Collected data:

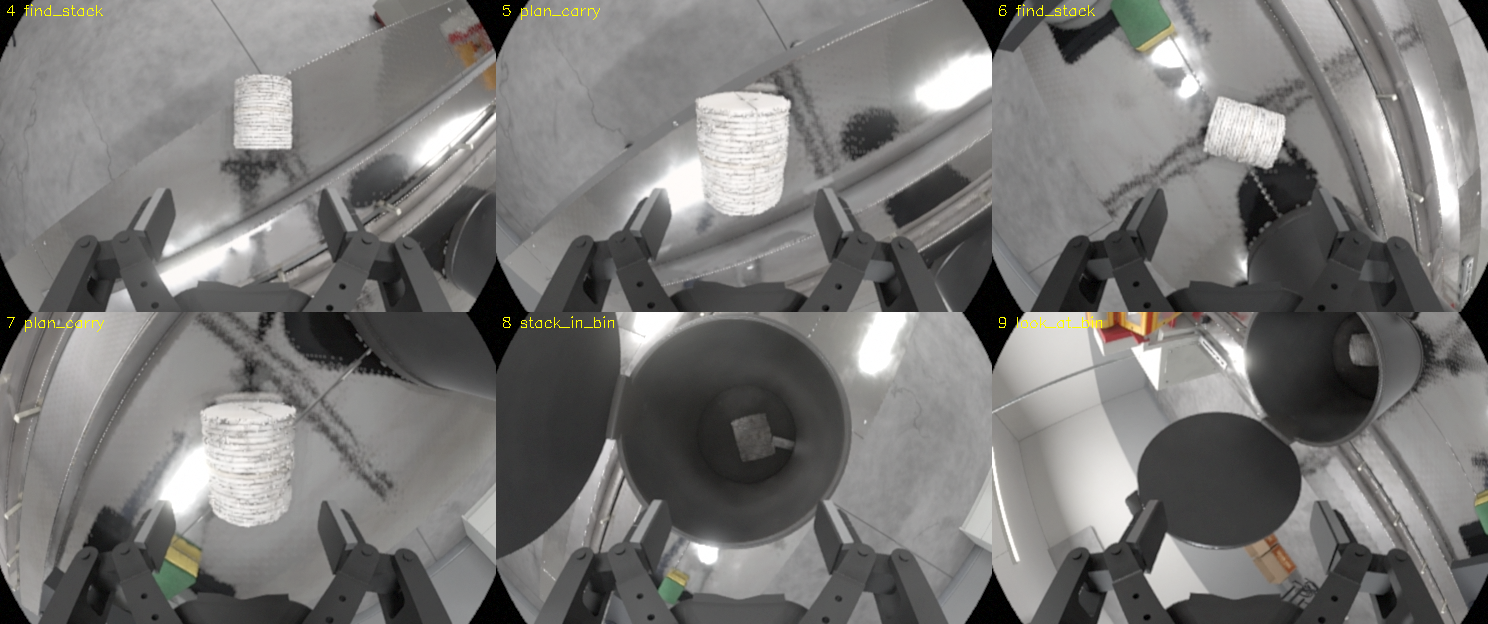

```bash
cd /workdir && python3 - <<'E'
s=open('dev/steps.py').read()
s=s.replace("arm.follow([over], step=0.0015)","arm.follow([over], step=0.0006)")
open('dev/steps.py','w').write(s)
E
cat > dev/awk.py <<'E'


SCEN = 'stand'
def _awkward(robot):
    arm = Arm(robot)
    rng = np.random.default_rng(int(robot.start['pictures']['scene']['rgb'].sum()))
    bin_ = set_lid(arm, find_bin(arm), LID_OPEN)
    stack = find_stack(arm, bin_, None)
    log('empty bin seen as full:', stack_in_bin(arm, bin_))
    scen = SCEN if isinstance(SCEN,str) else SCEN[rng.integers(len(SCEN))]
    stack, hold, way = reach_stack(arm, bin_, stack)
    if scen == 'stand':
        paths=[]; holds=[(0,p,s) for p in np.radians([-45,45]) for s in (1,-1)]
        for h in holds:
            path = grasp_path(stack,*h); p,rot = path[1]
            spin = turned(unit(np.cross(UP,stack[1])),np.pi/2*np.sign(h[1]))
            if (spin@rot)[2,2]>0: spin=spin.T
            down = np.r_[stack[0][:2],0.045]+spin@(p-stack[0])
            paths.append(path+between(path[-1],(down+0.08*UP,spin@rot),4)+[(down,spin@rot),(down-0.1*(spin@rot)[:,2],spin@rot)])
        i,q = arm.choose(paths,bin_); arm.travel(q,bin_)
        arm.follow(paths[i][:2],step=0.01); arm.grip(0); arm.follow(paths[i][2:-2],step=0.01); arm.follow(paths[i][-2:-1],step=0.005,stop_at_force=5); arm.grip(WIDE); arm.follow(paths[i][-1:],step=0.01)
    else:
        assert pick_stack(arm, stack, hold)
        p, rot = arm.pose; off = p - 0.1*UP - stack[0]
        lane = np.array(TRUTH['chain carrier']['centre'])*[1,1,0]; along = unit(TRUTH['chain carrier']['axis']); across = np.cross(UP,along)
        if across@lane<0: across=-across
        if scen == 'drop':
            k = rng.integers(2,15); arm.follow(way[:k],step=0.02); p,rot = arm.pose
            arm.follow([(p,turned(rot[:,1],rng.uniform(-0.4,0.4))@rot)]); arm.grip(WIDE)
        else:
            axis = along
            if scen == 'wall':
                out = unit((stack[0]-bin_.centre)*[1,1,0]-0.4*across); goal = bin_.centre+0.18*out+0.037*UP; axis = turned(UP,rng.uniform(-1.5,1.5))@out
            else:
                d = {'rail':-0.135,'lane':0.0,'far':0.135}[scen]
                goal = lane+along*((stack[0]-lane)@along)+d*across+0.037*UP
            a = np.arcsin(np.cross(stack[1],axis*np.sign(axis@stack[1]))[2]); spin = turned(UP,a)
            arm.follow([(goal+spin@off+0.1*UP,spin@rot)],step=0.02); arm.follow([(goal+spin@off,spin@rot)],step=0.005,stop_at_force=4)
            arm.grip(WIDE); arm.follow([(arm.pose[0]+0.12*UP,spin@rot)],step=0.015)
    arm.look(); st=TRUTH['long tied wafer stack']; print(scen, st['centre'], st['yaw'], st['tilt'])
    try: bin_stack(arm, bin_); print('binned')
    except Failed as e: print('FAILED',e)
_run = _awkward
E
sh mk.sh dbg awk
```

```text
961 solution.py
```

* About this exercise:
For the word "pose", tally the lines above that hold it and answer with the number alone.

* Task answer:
3